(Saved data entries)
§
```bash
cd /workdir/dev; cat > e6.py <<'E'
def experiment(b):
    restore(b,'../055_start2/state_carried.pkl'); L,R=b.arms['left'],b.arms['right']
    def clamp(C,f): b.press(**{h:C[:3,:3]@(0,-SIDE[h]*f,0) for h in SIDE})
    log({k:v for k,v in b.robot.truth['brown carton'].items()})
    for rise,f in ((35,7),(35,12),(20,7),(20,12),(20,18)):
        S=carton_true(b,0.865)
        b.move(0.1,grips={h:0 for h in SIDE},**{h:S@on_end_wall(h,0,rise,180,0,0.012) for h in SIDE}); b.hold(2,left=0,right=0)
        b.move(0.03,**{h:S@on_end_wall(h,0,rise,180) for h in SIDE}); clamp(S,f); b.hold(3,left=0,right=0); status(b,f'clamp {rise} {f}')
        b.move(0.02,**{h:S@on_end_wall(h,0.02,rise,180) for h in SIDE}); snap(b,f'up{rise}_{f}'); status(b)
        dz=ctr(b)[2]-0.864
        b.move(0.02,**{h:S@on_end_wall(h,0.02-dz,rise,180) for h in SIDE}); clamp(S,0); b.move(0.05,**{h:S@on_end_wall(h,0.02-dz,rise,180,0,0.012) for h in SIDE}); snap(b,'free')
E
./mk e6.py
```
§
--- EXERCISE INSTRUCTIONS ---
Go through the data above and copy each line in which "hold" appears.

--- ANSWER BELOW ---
        b.move(0.1,grips={h:0 for h in SIDE},**{h:S@on_end_wall(h,0,rise,180,0,0.012) for h in SIDE}); b.hold(2,left=0,right=0)
        b.move(0.03,**{h:S@on_end_wall(h,0,rise,180) for h in SIDE}); clamp(S,f); b.hold(3,left=0,right=0); status(b,f'clamp {rise} {f}')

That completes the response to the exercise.